Mit Joe Biden als US-Präsident dürfte der Handelsstreit an Schärfe verlieren. Dennoch erheben die Europäer neue Strafzölle auf amerikanische Güter.

Trump ist abgewählt. Die EU verhängt trotzdem Strafzölle auf US-Waren wegen Beihilfen für Boeing Foto: Lindsey Wasson/reuters

Berlin/Brüssel taz | Donald Trump ist abgewählt. Doch als hätte es die Wahlen in den Vereinigten Staaten nicht gegeben, gehen die Handelskonflikte zwischen der EU und den USA trotzdem vorerst weiter.

EU-Handelskommissar Valdis Dombrovskis kündigte am Montag in Brüssel neue Strafzölle auf US-Produkte in einem Wert von bis zu 4 Milliarden US-Dollar (etwa 3,4 Milliarden Euro) an. Erhoben werden Zusatzentgelte auf gefrorene Fischprodukte, Trockenfrüchte, Tabak und Spirituosen. Nach einer zuvor veröffentlichten EU-Liste könnten auch Traktoren und Motorradteile betroffen sein. Zuvor hatte die Welthandelsorganisation WTO dafür grünes Licht gegeben.

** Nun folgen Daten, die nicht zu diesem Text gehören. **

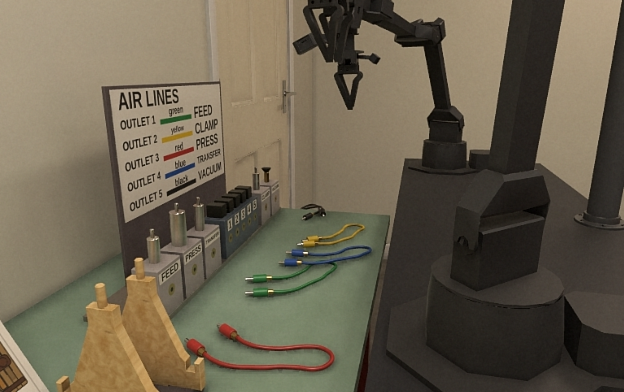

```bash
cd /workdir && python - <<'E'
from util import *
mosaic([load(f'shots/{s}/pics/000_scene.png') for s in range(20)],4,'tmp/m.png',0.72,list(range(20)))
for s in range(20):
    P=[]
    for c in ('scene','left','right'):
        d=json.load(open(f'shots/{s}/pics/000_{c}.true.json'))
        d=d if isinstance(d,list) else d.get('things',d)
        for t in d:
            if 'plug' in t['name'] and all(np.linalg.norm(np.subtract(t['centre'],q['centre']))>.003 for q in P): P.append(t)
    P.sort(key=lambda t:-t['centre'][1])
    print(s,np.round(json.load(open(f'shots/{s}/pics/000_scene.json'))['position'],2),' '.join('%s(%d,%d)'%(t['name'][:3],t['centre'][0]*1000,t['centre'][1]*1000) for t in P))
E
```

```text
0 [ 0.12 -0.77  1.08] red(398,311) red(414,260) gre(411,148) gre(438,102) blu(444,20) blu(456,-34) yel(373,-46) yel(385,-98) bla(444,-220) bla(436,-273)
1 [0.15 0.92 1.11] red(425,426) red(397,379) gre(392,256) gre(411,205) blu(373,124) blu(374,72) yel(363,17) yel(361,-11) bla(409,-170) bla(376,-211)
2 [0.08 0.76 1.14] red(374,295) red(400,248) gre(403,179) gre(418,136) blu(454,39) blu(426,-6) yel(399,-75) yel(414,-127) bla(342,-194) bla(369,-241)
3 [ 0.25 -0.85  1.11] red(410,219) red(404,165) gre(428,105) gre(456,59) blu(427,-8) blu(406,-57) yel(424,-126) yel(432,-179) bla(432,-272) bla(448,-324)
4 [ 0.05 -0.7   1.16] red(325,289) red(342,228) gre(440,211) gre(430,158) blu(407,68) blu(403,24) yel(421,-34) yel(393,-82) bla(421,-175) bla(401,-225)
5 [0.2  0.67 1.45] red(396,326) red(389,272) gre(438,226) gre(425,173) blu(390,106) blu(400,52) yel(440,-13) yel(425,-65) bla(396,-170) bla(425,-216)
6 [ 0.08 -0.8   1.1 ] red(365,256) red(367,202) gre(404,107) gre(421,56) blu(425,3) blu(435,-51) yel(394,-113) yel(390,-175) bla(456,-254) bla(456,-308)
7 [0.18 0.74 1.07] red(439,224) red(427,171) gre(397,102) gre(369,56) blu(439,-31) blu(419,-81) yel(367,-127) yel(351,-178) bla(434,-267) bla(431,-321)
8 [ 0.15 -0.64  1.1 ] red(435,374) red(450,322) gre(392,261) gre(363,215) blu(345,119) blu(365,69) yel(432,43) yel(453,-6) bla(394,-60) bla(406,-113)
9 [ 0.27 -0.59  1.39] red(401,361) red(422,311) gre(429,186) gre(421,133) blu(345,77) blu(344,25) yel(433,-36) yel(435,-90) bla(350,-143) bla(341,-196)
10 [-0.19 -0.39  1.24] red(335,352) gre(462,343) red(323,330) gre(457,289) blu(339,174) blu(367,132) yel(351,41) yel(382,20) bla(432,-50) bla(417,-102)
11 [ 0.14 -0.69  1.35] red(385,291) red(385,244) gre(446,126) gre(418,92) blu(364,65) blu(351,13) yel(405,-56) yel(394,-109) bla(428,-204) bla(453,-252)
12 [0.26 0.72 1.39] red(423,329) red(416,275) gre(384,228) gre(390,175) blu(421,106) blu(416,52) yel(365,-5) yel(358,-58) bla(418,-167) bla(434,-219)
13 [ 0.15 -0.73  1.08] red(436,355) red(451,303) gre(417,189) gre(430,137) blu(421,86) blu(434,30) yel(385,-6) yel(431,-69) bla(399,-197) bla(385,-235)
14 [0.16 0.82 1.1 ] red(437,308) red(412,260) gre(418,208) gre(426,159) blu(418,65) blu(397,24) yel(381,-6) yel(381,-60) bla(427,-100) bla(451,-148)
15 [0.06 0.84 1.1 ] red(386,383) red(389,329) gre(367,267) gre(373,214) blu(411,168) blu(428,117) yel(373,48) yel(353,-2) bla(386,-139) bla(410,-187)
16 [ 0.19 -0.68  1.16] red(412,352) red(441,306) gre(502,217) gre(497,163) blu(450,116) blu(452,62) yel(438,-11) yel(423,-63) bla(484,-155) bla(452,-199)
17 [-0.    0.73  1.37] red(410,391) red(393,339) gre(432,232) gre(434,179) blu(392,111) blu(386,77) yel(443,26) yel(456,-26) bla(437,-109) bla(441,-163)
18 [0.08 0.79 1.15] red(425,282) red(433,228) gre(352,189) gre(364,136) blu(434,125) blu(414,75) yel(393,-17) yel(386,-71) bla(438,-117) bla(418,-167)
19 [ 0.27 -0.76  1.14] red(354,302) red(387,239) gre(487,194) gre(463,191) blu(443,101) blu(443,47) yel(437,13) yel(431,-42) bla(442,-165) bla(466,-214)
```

Die Strafzölle gehen auf den seit Jahren schwelenden Streit über Subventionen für die Flugzeugbauer Airbus und Boeing zurück. Die WTO hatte erst den USA, dann auch der EU erlaubt, auf die unerlaubten Staatshilfen der jeweils anderen Seite zu reagieren. Immerhin: Die EU bleibe offen für eine Verhandlungslösung, sagte Kommissar Dombrovskis am Montag. Hinter den Kulissen ist durchaus angekommen, dass die Handelsstreitereien mit den USA vielleicht nicht komplett der Vergangenheit angehören, aber zumindest entschärft werden.

Donald Trump hat als US-Präsident das Transpazifische Handelsabkommen TPP ersatzlos aufgekündigt. Das geplante Handelsabkommen mit Europa, TTIP, liegt auf Eis. Mit China liefert sich sein Land einen wahren Handelskrach, bei dem sich die beiden größten Volkswirtschaften der Welt gegenseitig mit Strafzöllen überziehen. Umso größer ist nun die Hoffnung in Brüssel, Berlin und Peking auf eine allgemeine Entspannung mit dem künftigen US-Präsidenten Biden. Die Strafzölle wegen Boeing könnten schnell wegfallen, wenn die USA ihre entsprechenden Sanktionen fallen ließen, heißt es in Brüssel. „Wir sind bereit, das regelbasierte multilaterale System zu reformieren“, erklärte EU-Kommissionspräsidentin Ursula von der Leyen kurz nach Bidens Wahl.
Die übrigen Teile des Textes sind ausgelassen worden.